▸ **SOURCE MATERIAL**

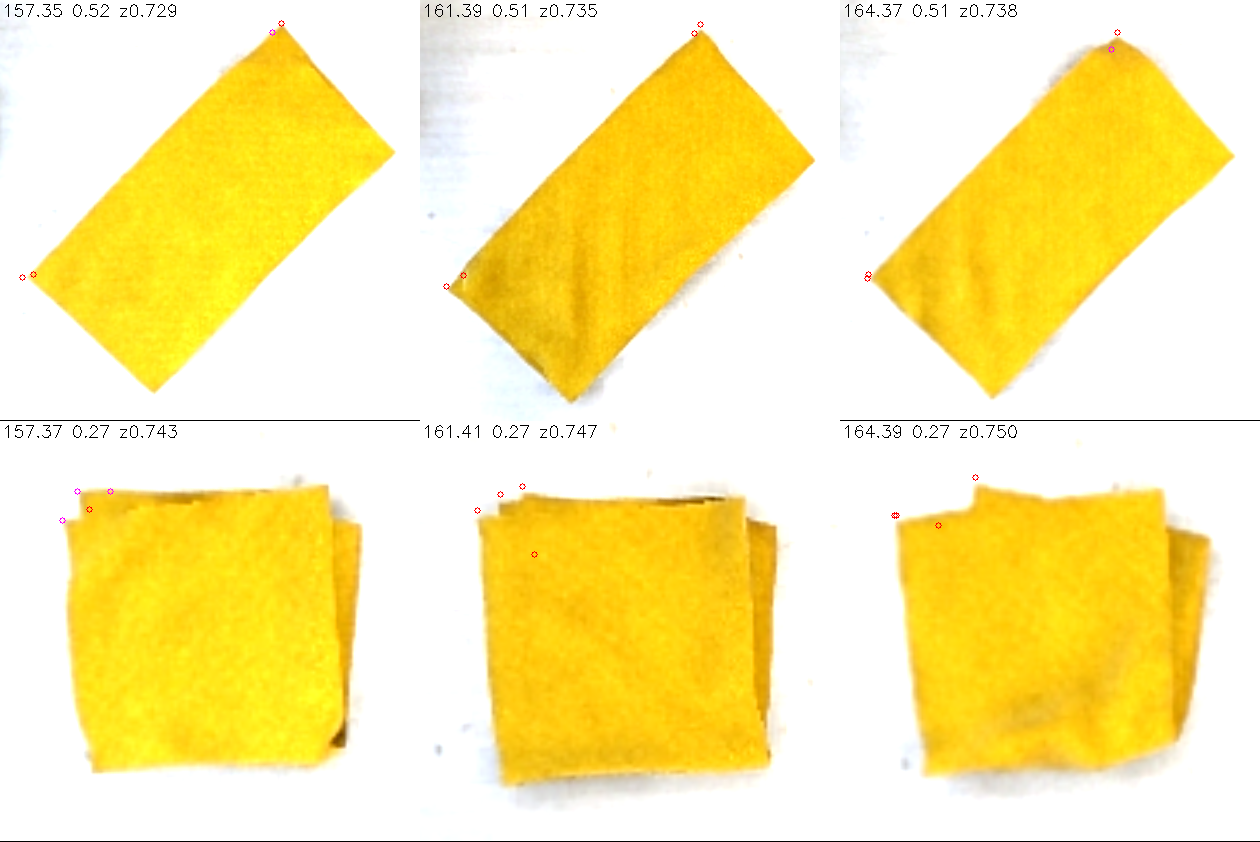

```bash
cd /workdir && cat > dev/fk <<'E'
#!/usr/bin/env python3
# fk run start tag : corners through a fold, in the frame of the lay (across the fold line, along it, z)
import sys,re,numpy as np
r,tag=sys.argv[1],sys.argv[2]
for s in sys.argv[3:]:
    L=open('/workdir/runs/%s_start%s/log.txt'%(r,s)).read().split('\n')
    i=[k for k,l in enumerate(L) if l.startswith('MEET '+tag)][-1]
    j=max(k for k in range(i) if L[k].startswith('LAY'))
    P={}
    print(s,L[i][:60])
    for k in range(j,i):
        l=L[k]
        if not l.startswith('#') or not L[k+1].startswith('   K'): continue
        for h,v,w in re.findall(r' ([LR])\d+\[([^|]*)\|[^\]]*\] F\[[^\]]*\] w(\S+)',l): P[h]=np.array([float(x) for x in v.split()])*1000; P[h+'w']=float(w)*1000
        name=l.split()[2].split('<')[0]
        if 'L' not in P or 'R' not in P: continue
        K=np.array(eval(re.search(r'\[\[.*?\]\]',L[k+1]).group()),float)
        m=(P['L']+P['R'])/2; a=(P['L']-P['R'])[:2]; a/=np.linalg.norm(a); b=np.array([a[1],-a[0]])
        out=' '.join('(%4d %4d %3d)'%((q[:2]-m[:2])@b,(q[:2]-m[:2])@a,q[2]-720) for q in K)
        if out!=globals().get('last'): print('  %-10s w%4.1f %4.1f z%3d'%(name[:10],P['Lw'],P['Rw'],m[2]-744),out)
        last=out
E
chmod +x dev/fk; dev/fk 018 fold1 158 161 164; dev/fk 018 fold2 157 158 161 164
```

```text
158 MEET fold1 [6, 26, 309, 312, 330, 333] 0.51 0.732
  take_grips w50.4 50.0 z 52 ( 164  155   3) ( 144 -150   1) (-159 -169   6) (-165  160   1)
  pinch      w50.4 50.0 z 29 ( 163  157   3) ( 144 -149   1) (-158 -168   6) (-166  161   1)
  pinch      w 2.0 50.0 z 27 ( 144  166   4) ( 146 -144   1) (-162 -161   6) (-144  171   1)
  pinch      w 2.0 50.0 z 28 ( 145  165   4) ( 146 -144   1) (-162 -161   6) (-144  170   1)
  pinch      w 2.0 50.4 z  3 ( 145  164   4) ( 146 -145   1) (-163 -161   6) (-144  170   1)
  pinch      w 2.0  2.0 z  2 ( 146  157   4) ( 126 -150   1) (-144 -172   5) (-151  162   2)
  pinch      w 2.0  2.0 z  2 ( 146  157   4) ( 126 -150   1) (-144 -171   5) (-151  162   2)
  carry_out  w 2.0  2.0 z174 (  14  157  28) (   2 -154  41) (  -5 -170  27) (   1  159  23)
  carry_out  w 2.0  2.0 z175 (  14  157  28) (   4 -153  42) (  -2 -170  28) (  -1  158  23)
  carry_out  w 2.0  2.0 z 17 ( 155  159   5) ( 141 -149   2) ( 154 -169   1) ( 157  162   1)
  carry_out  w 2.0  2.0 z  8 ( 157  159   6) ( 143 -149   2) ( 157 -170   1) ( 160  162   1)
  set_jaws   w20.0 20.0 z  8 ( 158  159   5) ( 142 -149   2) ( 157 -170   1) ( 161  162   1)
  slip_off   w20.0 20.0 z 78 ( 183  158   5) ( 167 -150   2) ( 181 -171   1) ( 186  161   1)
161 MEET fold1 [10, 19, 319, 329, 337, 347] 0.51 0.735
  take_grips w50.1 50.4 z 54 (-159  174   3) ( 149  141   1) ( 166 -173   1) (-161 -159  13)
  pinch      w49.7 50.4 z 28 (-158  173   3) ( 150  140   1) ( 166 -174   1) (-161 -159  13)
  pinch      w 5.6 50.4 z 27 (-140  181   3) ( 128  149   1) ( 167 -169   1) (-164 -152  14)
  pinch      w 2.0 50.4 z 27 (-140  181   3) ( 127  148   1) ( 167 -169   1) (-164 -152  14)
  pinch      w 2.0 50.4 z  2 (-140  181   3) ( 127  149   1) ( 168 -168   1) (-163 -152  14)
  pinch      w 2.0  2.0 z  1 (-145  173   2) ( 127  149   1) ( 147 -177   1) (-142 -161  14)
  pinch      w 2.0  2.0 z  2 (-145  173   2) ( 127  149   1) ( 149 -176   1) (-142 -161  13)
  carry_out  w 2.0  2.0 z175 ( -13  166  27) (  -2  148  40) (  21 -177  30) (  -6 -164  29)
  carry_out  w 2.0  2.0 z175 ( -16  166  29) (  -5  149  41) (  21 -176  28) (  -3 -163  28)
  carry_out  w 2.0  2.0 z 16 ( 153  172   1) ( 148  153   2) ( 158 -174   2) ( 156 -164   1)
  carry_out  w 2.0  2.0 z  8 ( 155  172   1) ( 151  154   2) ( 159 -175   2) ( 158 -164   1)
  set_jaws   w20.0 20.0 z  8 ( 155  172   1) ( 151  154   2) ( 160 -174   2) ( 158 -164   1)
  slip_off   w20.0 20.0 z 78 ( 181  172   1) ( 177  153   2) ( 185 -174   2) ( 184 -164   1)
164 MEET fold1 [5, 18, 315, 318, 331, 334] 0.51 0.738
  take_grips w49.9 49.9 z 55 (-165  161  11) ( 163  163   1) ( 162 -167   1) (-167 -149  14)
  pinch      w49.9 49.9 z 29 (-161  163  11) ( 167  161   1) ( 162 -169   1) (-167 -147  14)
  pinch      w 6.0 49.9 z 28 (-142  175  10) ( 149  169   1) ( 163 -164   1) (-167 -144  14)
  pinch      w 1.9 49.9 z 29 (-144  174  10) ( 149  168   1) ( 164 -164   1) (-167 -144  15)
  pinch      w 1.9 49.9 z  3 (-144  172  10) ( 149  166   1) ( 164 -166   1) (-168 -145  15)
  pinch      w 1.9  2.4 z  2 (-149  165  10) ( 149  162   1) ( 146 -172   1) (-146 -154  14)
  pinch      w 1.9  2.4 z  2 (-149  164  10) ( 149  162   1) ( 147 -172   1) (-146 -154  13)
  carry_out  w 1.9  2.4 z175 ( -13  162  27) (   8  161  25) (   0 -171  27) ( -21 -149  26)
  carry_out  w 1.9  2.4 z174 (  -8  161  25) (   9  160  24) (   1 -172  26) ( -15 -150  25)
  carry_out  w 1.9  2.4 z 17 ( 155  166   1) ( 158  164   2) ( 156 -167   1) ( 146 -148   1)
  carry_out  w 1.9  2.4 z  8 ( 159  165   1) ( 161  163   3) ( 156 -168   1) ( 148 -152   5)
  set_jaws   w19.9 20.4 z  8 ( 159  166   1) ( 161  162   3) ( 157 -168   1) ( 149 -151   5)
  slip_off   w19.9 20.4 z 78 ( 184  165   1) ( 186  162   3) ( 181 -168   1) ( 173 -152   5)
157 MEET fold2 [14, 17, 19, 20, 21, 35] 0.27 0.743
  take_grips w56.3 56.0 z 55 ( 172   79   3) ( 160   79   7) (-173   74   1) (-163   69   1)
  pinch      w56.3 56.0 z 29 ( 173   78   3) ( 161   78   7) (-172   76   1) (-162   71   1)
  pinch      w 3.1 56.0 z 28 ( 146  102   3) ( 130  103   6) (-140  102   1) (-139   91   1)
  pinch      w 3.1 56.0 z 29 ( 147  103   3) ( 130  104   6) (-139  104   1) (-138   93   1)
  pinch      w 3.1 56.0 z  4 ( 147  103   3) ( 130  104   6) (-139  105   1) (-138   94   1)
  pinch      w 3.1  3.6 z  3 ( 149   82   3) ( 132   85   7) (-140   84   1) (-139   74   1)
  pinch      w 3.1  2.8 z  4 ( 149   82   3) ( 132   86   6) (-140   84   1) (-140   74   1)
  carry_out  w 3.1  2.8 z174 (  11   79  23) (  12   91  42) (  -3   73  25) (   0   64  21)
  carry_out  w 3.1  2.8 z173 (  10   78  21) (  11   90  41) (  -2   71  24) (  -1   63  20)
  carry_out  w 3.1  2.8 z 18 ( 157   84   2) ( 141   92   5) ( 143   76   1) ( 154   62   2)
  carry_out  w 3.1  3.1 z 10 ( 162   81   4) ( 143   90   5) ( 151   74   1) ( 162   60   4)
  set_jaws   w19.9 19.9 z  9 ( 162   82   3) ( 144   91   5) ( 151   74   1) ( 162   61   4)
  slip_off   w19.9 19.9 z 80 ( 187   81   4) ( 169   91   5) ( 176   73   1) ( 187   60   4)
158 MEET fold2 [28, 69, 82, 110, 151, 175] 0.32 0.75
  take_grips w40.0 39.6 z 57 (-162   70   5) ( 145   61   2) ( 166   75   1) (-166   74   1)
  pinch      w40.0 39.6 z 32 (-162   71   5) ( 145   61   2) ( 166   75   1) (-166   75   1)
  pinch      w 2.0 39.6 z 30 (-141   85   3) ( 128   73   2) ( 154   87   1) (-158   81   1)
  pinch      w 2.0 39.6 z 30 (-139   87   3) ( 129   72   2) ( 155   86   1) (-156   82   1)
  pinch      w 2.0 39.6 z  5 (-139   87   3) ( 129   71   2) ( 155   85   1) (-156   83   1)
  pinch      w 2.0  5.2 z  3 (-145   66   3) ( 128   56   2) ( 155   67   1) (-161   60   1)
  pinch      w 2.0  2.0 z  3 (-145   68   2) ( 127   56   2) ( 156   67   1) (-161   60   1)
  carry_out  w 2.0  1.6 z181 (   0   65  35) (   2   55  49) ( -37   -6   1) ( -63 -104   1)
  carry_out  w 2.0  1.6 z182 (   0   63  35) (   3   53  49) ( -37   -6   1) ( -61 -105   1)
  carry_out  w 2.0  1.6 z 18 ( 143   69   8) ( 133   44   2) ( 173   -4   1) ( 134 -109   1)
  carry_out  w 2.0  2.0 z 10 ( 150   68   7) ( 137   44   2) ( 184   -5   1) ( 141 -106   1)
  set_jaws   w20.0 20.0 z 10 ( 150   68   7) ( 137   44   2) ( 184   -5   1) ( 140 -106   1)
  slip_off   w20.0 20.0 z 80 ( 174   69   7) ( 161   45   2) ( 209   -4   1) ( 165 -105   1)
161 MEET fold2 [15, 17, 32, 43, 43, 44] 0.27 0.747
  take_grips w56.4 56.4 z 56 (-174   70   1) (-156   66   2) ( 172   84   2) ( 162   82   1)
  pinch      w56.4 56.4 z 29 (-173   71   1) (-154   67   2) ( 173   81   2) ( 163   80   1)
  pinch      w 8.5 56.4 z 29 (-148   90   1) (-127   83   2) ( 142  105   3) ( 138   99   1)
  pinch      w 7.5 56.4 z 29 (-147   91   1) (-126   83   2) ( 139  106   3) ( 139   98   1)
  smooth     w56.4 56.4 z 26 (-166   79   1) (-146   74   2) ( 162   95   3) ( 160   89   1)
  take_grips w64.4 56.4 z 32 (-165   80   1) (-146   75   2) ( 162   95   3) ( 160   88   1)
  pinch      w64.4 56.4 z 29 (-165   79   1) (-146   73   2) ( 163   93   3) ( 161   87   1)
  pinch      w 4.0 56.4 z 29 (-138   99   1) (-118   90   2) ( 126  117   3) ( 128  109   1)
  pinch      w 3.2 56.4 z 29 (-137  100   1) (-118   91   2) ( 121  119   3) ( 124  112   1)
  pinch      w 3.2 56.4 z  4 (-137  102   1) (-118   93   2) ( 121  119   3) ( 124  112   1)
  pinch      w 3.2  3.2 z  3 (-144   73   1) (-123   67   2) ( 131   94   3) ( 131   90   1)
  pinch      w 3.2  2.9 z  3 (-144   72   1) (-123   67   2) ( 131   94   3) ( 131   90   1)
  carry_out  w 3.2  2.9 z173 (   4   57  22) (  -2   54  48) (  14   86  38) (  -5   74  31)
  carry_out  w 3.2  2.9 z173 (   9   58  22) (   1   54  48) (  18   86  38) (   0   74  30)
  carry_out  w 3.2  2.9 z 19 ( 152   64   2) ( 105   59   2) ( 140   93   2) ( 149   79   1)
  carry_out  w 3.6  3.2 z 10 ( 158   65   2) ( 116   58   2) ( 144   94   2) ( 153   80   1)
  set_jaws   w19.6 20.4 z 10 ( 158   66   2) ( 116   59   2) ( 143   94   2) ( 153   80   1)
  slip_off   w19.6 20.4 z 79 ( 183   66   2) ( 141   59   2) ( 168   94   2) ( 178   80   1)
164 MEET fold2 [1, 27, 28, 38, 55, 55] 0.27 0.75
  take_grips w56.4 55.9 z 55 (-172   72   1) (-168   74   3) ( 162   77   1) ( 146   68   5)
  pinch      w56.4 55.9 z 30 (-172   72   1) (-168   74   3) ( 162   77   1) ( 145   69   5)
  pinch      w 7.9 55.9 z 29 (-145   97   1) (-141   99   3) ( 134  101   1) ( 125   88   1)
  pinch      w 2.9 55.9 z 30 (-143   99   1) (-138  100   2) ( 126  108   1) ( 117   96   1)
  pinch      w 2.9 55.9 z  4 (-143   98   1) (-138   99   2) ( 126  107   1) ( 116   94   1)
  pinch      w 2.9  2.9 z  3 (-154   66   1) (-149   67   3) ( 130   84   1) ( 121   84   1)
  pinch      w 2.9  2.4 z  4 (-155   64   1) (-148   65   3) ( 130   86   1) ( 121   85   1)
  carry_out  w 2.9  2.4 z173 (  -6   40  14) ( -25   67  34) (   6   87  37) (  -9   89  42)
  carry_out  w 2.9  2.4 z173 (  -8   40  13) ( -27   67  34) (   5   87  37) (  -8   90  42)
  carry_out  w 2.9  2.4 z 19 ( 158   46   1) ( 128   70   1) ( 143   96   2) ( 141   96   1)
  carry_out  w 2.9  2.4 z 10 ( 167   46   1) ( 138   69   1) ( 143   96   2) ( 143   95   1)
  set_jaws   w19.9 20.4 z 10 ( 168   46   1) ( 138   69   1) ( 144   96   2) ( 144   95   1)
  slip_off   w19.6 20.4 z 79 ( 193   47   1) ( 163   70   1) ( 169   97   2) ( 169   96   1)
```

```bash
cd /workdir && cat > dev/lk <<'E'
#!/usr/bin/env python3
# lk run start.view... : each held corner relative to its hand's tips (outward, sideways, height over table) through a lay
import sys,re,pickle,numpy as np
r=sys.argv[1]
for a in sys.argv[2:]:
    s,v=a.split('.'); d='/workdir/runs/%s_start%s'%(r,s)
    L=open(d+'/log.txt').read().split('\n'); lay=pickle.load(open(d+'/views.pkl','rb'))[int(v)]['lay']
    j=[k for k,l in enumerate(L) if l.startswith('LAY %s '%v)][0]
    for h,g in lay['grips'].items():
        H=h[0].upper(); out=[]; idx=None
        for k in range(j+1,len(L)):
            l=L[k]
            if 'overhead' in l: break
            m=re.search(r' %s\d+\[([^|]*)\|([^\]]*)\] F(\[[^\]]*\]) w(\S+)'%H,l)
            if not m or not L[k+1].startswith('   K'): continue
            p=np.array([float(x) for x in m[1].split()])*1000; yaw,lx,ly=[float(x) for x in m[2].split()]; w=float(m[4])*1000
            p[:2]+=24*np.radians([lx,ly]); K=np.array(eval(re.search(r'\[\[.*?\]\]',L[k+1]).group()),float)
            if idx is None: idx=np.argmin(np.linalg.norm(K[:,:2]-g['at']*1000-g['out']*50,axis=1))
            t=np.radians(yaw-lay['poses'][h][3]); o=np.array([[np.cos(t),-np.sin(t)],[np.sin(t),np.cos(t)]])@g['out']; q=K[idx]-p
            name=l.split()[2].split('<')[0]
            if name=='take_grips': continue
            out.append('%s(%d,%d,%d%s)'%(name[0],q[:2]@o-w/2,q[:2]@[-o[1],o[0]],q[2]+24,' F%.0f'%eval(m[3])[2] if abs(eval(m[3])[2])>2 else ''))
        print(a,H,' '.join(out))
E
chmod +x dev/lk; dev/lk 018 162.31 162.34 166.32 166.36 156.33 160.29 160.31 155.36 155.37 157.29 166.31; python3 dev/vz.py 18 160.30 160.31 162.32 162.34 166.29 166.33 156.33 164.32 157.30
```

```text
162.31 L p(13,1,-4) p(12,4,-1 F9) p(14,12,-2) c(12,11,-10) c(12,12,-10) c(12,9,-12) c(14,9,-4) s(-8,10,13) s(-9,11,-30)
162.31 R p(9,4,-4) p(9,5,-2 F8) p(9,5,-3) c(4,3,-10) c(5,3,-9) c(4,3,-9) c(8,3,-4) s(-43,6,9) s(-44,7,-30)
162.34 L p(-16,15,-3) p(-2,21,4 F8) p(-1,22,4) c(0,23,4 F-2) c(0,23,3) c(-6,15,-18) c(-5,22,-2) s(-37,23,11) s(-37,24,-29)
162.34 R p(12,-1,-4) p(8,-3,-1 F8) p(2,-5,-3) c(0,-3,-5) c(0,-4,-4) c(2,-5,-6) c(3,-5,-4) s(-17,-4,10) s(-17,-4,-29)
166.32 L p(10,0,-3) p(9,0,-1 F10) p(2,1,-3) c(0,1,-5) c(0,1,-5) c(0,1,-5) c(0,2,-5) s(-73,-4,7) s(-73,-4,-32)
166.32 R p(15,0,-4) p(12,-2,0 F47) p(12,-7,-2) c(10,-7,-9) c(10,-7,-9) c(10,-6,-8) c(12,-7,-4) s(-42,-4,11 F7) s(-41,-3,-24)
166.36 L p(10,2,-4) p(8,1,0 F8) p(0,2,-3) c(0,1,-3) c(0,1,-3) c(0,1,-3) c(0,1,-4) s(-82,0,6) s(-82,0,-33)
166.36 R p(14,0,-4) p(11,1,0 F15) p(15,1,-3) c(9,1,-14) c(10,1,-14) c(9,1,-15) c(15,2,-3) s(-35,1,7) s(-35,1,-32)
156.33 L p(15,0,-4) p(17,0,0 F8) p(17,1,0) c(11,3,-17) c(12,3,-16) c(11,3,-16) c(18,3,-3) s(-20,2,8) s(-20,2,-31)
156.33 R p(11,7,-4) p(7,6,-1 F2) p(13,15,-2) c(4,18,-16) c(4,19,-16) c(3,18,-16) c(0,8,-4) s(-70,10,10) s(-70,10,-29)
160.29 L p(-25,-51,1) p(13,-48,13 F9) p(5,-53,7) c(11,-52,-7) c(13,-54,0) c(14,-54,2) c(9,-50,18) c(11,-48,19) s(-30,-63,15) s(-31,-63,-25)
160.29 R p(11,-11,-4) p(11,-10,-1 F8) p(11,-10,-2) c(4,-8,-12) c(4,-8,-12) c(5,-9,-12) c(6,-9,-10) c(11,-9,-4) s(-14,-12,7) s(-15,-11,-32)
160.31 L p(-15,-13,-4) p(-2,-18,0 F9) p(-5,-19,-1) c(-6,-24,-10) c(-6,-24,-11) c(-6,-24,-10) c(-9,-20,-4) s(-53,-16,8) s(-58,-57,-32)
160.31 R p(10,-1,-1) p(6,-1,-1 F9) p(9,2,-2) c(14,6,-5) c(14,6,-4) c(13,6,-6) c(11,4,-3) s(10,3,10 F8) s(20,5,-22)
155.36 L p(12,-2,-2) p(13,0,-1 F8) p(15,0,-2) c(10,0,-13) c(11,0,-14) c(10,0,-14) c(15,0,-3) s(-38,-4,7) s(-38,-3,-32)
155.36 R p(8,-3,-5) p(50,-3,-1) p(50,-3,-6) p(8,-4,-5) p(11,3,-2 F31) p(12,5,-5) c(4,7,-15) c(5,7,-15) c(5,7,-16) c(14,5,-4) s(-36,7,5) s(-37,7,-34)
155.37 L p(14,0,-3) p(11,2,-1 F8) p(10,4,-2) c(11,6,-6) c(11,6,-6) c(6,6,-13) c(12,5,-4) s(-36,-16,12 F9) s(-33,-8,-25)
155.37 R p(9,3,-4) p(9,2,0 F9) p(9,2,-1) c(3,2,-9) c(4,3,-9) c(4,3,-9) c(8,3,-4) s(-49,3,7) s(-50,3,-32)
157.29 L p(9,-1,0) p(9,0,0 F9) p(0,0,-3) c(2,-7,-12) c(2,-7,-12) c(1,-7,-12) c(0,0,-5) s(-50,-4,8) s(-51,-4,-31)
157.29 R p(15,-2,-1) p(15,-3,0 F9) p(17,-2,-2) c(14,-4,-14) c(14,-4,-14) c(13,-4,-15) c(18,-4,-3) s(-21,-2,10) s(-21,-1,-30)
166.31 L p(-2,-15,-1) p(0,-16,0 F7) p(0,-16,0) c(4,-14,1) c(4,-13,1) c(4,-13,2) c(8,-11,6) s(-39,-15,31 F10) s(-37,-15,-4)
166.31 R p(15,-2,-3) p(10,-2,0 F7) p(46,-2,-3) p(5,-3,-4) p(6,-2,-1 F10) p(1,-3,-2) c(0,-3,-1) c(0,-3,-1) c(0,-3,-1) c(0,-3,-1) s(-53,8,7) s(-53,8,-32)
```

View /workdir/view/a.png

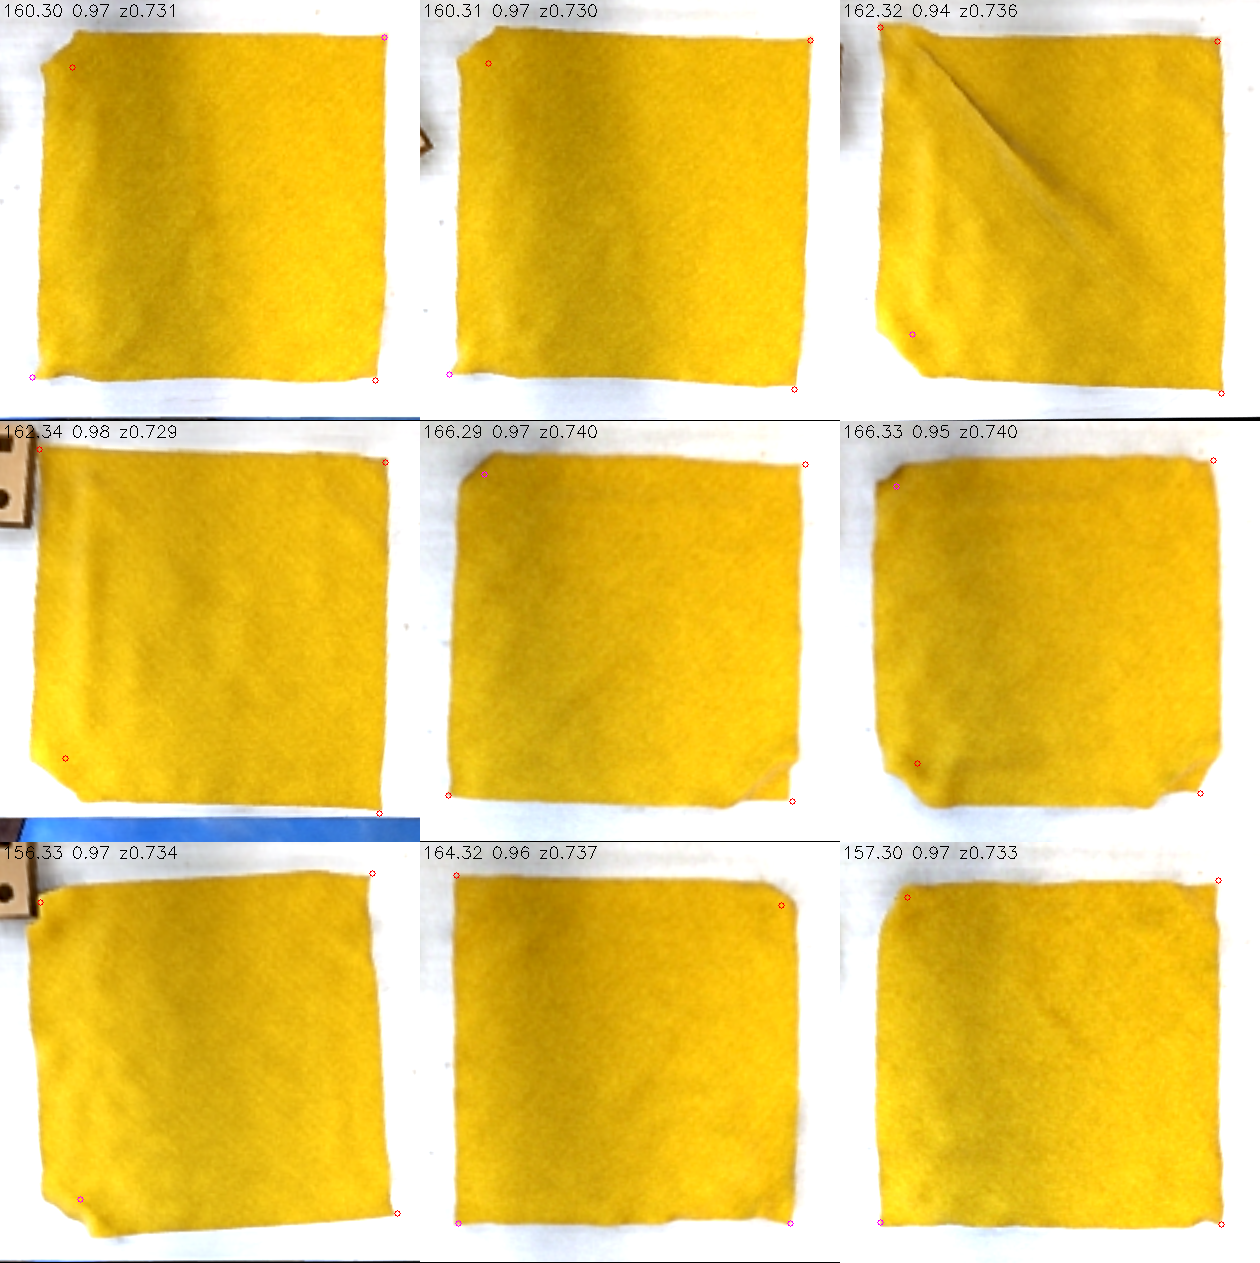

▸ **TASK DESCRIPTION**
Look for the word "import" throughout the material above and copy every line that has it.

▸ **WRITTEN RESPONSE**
import sys,re,numpy as np
import sys,re,pickle,numpy as np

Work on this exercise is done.